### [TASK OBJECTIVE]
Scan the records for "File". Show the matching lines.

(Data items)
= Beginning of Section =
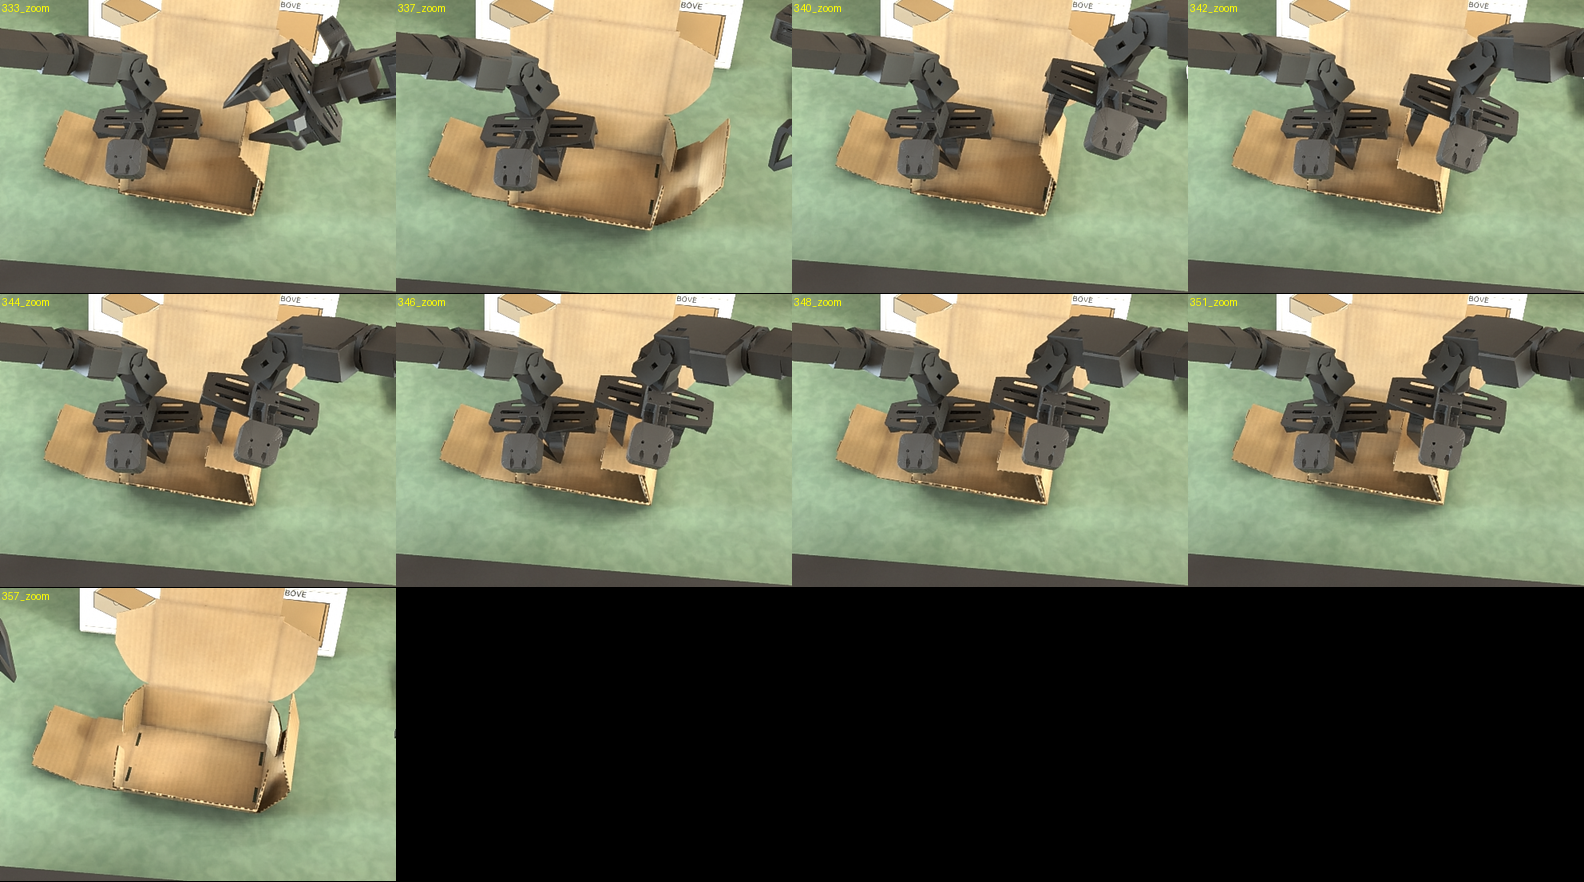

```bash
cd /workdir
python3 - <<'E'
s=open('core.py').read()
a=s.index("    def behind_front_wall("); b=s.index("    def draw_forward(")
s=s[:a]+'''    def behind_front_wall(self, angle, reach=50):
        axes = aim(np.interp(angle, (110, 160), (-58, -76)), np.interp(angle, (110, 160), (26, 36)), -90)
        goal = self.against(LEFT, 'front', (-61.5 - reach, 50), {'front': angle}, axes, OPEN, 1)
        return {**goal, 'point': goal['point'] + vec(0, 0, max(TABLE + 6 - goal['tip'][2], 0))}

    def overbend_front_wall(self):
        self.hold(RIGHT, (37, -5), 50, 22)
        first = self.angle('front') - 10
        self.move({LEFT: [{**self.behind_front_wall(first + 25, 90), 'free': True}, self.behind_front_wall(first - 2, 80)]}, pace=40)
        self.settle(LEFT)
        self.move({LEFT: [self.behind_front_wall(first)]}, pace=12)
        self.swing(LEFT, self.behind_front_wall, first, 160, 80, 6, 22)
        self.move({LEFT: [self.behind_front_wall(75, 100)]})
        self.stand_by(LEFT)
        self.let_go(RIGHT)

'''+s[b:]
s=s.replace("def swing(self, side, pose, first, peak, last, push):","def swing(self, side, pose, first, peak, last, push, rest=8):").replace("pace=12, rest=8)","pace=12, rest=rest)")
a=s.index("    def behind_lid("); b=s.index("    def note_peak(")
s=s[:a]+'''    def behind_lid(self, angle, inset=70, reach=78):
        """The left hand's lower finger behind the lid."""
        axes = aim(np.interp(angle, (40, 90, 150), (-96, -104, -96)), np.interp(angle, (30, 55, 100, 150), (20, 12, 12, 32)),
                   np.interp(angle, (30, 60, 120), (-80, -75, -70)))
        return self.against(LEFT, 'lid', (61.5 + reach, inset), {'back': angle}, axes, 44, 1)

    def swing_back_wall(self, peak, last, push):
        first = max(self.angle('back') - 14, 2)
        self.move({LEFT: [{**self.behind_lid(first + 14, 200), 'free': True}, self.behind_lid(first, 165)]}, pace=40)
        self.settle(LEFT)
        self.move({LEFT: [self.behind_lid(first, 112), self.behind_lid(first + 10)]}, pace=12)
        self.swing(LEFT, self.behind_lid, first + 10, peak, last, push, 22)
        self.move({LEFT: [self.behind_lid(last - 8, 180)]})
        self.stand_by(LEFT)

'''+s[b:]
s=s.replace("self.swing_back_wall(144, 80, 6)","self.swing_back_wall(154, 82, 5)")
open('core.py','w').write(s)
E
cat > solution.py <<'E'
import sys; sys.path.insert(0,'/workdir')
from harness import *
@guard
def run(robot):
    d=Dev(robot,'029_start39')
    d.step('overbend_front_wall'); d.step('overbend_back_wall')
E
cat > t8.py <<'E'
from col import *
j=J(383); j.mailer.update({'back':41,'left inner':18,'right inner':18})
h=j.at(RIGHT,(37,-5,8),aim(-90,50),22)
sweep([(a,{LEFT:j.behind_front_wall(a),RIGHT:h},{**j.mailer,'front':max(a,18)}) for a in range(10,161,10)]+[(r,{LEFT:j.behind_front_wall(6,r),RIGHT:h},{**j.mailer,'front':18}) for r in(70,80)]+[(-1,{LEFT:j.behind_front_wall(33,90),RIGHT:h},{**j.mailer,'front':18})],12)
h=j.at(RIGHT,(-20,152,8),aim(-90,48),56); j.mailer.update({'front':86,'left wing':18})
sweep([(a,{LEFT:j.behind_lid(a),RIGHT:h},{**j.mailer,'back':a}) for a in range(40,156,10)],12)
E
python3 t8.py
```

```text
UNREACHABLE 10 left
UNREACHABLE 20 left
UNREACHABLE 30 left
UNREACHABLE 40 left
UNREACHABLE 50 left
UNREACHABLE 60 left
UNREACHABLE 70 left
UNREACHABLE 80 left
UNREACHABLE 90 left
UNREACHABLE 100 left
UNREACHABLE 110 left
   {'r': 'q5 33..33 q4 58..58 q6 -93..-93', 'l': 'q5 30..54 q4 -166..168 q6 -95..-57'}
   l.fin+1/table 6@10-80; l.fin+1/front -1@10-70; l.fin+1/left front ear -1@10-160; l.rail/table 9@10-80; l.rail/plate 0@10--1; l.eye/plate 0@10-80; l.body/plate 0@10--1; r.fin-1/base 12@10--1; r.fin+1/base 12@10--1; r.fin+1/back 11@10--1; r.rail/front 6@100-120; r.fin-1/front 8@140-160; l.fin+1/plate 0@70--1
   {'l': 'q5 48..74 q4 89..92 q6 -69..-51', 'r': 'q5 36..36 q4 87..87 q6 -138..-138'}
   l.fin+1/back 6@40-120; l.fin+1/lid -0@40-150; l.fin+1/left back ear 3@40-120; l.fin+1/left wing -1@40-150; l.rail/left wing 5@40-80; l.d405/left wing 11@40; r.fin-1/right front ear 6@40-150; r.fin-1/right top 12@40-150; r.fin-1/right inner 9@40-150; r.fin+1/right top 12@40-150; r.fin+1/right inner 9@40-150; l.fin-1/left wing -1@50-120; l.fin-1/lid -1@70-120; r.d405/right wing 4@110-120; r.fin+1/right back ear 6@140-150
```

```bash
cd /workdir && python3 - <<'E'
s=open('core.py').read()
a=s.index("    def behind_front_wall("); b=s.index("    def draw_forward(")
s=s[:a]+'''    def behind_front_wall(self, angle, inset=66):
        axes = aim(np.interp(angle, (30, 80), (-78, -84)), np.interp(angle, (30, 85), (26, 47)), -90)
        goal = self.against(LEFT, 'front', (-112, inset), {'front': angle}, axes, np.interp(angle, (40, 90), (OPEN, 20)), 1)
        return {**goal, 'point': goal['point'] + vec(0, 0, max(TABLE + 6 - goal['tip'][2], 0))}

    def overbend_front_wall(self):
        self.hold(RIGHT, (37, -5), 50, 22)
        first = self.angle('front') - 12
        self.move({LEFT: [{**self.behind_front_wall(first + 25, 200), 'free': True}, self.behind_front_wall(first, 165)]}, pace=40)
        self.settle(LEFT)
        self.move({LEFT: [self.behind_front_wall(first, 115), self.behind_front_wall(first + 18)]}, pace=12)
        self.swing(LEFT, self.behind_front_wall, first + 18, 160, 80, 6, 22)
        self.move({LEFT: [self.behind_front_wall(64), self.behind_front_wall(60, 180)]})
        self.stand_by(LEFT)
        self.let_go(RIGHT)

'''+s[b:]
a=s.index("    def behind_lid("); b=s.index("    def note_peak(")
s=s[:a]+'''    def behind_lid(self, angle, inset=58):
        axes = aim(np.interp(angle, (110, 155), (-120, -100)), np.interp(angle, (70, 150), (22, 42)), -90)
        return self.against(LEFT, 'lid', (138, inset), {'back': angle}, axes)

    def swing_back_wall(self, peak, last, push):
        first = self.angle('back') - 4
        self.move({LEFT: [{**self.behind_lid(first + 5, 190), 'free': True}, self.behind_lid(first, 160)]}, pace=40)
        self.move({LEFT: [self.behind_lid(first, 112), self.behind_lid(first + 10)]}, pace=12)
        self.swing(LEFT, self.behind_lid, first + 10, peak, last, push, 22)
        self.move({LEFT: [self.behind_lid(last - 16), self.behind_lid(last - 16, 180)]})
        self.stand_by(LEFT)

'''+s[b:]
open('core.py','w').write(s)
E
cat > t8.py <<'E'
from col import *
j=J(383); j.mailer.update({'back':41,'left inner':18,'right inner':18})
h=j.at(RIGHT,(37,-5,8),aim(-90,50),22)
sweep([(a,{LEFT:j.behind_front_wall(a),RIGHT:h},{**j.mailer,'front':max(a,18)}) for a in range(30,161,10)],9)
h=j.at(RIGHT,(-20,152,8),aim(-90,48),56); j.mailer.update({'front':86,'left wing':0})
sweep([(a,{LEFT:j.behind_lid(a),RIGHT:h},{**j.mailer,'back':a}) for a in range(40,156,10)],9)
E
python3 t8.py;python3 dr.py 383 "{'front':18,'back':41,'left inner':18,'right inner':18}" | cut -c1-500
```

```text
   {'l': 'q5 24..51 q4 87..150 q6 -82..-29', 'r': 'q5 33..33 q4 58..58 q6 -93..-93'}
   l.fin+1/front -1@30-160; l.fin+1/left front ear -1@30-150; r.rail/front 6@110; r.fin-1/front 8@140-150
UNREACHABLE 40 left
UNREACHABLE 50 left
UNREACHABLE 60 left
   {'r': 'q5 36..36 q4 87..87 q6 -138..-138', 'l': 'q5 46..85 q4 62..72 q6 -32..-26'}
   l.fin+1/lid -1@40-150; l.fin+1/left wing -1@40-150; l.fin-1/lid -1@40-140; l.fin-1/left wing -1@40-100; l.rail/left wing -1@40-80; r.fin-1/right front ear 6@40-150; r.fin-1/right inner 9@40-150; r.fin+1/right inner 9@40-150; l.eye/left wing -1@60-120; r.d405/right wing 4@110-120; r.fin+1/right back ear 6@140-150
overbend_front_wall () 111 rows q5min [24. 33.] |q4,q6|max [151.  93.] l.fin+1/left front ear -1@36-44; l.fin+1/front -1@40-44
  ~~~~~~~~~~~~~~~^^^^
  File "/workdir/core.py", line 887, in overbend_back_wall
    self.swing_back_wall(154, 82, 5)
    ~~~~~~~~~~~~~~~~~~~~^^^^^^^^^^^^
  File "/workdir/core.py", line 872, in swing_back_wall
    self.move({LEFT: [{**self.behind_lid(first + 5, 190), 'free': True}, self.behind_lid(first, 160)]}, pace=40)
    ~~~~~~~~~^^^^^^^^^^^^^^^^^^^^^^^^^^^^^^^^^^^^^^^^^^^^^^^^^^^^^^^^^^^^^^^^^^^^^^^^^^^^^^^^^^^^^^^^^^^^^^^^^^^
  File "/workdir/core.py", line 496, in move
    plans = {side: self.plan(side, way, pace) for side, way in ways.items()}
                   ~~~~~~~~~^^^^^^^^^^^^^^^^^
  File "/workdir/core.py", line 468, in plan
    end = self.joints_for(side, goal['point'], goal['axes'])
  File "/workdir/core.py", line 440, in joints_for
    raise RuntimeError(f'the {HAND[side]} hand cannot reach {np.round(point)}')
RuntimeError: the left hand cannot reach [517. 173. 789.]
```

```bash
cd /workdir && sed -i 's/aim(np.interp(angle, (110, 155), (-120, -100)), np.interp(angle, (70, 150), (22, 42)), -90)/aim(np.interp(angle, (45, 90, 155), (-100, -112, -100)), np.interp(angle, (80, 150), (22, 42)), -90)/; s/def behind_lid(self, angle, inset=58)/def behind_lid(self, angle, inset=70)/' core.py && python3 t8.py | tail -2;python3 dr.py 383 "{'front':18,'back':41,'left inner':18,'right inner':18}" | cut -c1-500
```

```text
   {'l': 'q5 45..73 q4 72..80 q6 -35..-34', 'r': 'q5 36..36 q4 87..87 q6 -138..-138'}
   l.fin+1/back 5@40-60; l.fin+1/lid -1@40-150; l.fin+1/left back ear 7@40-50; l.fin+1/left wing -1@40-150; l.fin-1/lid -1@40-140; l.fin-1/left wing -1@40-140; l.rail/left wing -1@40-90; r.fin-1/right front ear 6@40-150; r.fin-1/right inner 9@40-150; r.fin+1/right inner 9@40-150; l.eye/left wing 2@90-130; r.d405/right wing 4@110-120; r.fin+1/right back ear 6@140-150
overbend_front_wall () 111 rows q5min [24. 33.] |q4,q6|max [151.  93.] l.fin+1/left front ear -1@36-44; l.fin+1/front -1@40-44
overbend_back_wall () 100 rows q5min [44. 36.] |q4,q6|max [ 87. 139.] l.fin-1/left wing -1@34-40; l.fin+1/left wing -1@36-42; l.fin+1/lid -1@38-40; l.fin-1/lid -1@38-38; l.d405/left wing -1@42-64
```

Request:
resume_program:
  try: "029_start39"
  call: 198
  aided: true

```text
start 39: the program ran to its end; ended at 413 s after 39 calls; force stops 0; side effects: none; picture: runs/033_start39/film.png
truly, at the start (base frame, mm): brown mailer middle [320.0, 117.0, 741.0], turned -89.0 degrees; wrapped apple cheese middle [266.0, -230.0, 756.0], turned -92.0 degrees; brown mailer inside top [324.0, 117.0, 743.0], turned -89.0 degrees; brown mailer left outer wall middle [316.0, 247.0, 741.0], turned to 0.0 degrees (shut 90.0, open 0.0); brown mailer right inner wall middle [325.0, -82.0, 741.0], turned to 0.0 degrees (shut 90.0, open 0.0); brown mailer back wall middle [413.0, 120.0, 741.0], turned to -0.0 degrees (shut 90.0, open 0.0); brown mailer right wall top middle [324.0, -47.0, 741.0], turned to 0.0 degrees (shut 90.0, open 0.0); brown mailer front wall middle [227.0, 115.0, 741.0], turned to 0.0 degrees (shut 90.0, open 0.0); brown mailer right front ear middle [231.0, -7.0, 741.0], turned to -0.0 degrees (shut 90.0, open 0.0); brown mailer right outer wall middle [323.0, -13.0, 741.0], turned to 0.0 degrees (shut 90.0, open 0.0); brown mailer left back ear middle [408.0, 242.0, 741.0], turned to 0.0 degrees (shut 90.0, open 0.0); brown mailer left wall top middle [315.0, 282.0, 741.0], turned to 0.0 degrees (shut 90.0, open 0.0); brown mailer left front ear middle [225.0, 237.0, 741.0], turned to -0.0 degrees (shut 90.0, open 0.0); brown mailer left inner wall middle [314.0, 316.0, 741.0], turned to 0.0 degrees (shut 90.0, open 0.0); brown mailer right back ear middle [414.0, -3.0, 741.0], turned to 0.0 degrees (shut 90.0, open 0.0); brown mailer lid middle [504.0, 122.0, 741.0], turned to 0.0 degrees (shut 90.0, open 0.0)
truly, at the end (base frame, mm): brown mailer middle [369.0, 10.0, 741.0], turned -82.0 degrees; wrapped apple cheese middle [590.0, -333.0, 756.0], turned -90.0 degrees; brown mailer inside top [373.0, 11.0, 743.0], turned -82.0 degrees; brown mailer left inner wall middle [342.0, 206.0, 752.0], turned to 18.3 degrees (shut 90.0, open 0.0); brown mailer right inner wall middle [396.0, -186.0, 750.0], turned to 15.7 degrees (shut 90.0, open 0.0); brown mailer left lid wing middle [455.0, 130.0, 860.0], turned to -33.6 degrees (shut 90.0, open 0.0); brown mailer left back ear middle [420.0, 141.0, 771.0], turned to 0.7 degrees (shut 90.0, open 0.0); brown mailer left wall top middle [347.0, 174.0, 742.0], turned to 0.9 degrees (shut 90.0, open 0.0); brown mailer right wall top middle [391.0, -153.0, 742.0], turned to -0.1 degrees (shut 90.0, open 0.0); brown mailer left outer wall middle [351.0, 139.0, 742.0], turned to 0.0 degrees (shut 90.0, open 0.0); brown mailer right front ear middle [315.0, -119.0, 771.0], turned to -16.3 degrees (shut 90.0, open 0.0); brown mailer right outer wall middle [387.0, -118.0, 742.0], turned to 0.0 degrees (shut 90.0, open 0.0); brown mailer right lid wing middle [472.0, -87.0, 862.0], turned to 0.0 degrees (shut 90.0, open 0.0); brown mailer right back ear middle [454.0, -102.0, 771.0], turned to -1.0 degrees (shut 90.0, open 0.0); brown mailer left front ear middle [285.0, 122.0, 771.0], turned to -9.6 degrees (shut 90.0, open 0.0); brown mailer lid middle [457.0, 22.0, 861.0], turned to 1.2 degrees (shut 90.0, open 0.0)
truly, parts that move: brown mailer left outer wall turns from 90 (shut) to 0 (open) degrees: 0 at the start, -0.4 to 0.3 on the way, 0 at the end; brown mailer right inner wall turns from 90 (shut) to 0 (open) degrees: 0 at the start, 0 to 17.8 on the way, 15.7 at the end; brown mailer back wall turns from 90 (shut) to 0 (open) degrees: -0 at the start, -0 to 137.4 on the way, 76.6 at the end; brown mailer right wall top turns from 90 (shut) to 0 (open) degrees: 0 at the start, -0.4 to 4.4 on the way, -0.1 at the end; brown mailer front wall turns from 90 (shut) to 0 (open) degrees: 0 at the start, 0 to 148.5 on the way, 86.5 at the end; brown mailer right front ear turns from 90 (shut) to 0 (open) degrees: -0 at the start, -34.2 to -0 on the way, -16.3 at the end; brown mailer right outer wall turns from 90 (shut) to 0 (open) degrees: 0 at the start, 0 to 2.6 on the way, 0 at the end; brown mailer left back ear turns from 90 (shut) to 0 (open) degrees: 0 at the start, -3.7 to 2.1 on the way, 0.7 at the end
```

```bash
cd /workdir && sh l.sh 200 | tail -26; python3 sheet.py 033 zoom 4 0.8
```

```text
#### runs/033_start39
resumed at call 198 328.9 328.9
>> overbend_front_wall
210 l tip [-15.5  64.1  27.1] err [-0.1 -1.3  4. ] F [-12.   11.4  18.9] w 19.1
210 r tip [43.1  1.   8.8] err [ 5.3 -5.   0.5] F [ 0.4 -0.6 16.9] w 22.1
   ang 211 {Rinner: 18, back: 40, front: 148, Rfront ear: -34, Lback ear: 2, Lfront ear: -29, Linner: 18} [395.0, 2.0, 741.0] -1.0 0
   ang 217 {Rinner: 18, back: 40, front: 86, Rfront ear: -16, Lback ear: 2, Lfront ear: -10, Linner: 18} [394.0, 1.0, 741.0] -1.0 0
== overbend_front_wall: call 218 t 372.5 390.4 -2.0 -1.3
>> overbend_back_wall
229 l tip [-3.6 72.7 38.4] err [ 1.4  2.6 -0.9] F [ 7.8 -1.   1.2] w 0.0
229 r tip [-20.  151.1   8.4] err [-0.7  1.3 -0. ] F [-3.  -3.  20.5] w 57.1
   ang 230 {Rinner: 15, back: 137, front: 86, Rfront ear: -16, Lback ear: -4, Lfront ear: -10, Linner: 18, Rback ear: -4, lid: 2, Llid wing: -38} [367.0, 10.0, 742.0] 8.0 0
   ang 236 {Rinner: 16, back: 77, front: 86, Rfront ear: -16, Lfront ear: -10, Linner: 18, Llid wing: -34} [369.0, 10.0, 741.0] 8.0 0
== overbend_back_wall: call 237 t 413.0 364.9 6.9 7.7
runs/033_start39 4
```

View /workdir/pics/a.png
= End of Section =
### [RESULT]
  File "/workdir/core.py", line 887, in overbend_back_wall
  File "/workdir/core.py", line 872, in swing_back_wall
  File "/workdir/core.py", line 496, in move
  File "/workdir/core.py", line 468, in plan
  File "/workdir/core.py", line 440, in joints_for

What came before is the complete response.